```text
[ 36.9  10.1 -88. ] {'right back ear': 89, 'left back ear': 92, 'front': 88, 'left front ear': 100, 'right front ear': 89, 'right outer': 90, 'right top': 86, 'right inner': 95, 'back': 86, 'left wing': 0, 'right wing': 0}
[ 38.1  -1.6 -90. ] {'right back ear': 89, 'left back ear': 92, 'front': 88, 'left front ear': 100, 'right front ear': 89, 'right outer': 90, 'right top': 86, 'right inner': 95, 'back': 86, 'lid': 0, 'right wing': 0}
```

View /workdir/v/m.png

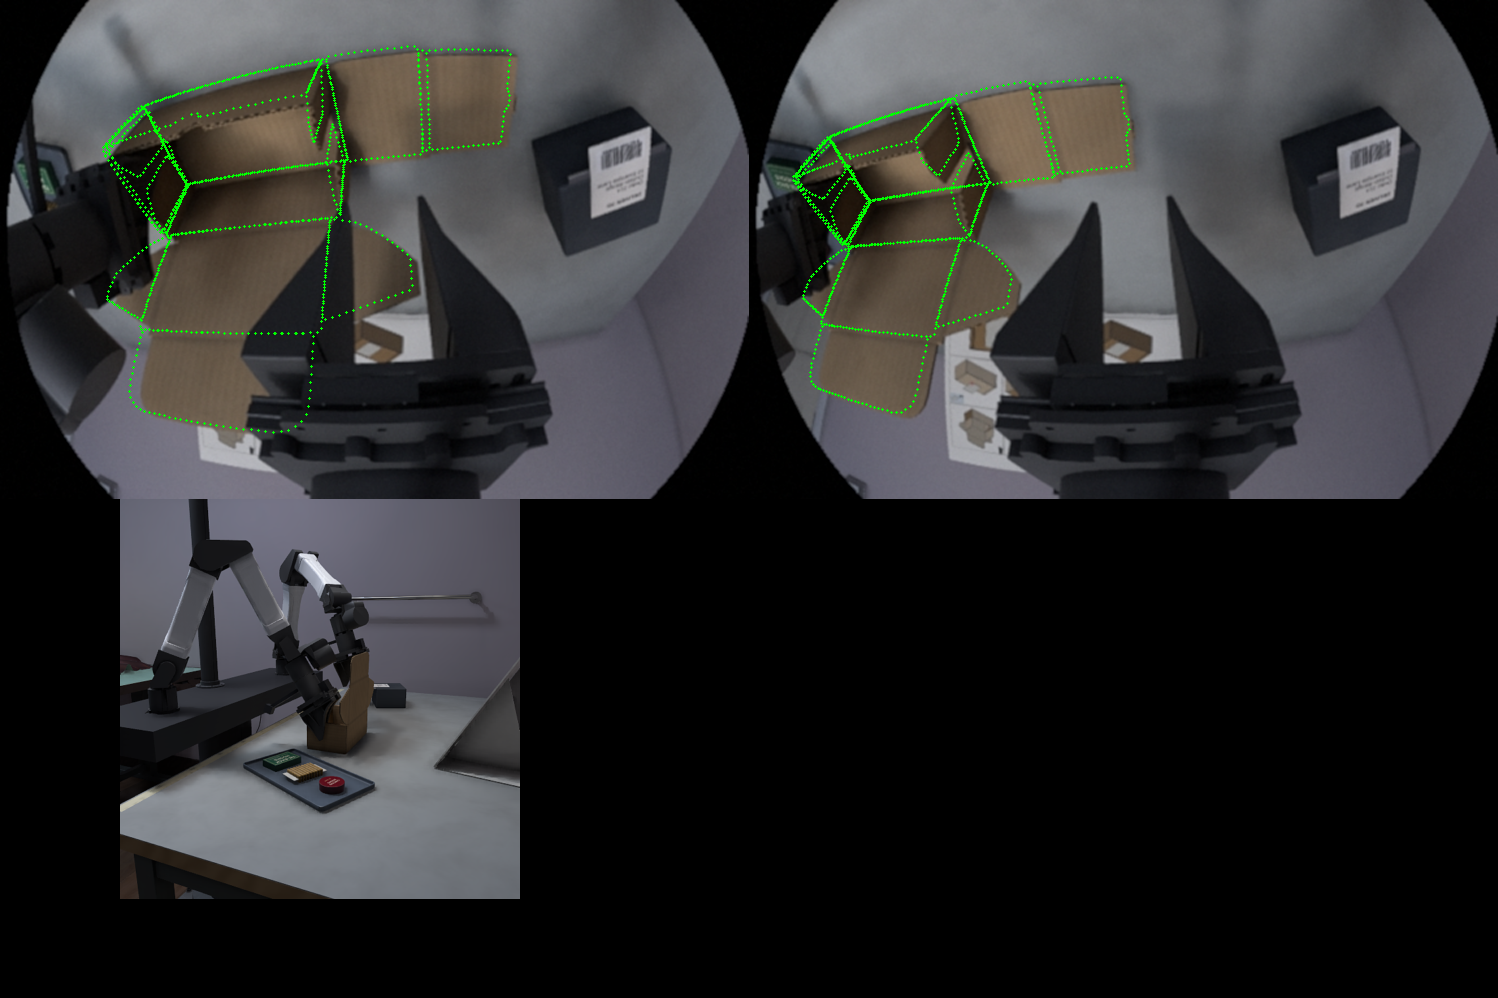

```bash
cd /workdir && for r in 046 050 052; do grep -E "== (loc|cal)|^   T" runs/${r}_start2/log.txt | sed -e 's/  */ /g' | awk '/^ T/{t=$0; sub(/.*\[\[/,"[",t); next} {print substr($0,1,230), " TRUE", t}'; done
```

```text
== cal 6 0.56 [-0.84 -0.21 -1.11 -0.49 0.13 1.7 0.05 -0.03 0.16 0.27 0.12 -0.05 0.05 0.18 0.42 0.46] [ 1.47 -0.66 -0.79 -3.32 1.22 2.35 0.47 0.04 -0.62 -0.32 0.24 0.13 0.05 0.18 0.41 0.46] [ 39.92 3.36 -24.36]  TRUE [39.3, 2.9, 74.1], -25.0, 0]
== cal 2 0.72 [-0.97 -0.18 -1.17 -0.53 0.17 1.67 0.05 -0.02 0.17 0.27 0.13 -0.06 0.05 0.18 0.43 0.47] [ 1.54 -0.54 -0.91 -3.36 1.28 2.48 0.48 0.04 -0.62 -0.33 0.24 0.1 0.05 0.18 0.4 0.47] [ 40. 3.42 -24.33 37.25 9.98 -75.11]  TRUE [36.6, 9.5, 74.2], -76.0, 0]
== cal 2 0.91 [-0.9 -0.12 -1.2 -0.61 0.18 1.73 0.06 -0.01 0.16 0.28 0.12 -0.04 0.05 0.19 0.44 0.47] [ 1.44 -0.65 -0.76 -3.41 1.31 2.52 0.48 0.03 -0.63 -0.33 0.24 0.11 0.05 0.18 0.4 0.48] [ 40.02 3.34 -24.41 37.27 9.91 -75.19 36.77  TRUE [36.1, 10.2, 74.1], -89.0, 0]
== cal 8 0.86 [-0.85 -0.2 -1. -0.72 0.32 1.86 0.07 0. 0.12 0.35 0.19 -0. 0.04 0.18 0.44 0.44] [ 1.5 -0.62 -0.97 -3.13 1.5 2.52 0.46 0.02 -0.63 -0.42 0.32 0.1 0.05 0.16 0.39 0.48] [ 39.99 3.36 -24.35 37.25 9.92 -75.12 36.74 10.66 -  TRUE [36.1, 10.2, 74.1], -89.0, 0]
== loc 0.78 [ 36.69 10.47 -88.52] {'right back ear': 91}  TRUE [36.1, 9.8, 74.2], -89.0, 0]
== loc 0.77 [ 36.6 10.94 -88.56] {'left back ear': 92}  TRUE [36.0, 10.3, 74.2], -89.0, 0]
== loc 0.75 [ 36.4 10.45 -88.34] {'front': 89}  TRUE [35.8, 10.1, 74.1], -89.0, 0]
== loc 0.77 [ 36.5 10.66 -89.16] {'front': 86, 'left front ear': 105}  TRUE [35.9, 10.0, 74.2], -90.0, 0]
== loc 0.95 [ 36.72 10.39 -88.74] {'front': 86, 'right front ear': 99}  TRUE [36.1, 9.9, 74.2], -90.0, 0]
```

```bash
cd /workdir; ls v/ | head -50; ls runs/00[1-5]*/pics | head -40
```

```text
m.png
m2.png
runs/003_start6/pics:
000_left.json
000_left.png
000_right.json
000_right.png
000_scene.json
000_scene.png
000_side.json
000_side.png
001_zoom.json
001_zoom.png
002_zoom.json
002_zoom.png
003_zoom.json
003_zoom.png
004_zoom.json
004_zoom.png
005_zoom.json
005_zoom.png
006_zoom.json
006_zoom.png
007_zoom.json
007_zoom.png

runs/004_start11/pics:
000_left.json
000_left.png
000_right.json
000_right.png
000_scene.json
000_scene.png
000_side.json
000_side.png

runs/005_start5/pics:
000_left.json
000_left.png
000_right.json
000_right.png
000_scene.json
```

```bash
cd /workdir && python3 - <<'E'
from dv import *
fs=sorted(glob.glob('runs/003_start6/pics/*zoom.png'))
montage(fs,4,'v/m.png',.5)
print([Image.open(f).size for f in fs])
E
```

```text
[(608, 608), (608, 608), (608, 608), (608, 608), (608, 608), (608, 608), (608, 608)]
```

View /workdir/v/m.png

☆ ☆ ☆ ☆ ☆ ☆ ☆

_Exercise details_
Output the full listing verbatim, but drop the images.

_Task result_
```text
[ 36.9  10.1 -88. ] {'right back ear': 89, 'left back ear': 92, 'front': 88, 'left front ear': 100, 'right front ear': 89, 'right outer': 90, 'right top': 86, 'right inner': 95, 'back': 86, 'left wing': 0, 'right wing': 0}
[ 38.1  -1.6 -90. ] {'right back ear': 89, 'left back ear': 92, 'front': 88, 'left front ear': 100, 'right front ear': 89, 'right outer': 90, 'right top': 86, 'right inner': 95, 'back': 86, 'lid': 0, 'right wing': 0}
```

View /workdir/v/m.png


```bash
cd /workdir && for r in 046 050 052; do grep -E "== (loc|cal)|^   T" runs/${r}_start2/log.txt | sed -e 's/  */ /g' | awk '/^ T/{t=$0; sub(/.*\[\[/,"[",t); next} {print substr($0,1,230), " TRUE", t}'; done
```

```text
== cal 6 0.56 [-0.84 -0.21 -1.11 -0.49 0.13 1.7 0.05 -0.03 0.16 0.27 0.12 -0.05 0.05 0.18 0.42 0.46] [ 1.47 -0.66 -0.79 -3.32 1.22 2.35 0.47 0.04 -0.62 -0.32 0.24 0.13 0.05 0.18 0.41 0.46] [ 39.92 3.36 -24.36]  TRUE [39.3, 2.9, 74.1], -25.0, 0]
== cal 2 0.72 [-0.97 -0.18 -1.17 -0.53 0.17 1.67 0.05 -0.02 0.17 0.27 0.13 -0.06 0.05 0.18 0.43 0.47] [ 1.54 -0.54 -0.91 -3.36 1.28 2.48 0.48 0.04 -0.62 -0.33 0.24 0.1 0.05 0.18 0.4 0.47] [ 40. 3.42 -24.33 37.25 9.98 -75.11]  TRUE [36.6, 9.5, 74.2], -76.0, 0]
== cal 2 0.91 [-0.9 -0.12 -1.2 -0.61 0.18 1.73 0.06 -0.01 0.16 0.28 0.12 -0.04 0.05 0.19 0.44 0.47] [ 1.44 -0.65 -0.76 -3.41 1.31 2.52 0.48 0.03 -0.63 -0.33 0.24 0.11 0.05 0.18 0.4 0.48] [ 40.02 3.34 -24.41 37.27 9.91 -75.19 36.77  TRUE [36.1, 10.2, 74.1], -89.0, 0]
== cal 8 0.86 [-0.85 -0.2 -1. -0.72 0.32 1.86 0.07 0. 0.12 0.35 0.19 -0. 0.04 0.18 0.44 0.44] [ 1.5 -0.62 -0.97 -3.13 1.5 2.52 0.46 0.02 -0.63 -0.42 0.32 0.1 0.05 0.16 0.39 0.48] [ 39.99 3.36 -24.35 37.25 9.92 -75.12 36.74 10.66 -  TRUE [36.1, 10.2, 74.1], -89.0, 0]
== loc 0.78 [ 36.69 10.47 -88.52] {'right back ear': 91}  TRUE [36.1, 9.8, 74.2], -89.0, 0]
== loc 0.77 [ 36.6 10.94 -88.56] {'left back ear': 92}  TRUE [36.0, 10.3, 74.2], -89.0, 0]
== loc 0.75 [ 36.4 10.45 -88.34] {'front': 89}  TRUE [35.8, 10.1, 74.1], -89.0, 0]
== loc 0.77 [ 36.5 10.66 -89.16] {'front': 86, 'left front ear': 105}  TRUE [35.9, 10.0, 74.2], -90.0, 0]
== loc 0.95 [ 36.72 10.39 -88.74] {'front': 86, 'right front ear': 99}  TRUE [36.1, 9.9, 74.2], -90.0, 0]
```

```bash
cd /workdir; ls v/ | head -50; ls runs/00[1-5]*/pics | head -40
```

```text
m.png
m2.png
runs/003_start6/pics:
000_left.json
000_left.png
000_right.json
000_right.png
000_scene.json
000_scene.png
000_side.json
000_side.png
001_zoom.json
001_zoom.png
002_zoom.json
002_zoom.png
003_zoom.json
003_zoom.png
004_zoom.json
004_zoom.png
005_zoom.json
005_zoom.png
006_zoom.json
006_zoom.png
007_zoom.json
007_zoom.png

runs/004_start11/pics:
000_left.json
000_left.png
000_right.json
000_right.png
000_scene.json
000_scene.png
000_side.json
000_side.png

runs/005_start5/pics:
000_left.json
000_left.png
000_right.json
000_right.png
000_scene.json
```

```bash
cd /workdir && python3 - <<'E'
from dv import *
fs=sorted(glob.glob('runs/003_start6/pics/*zoom.png'))
montage(fs,4,'v/m.png',.5)
print([Image.open(f).size for f in fs])
E
```

```text
[(608, 608), (608, 608), (608, 608), (608, 608), (608, 608), (608, 608), (608, 608)]
```

View /workdir/v/m.png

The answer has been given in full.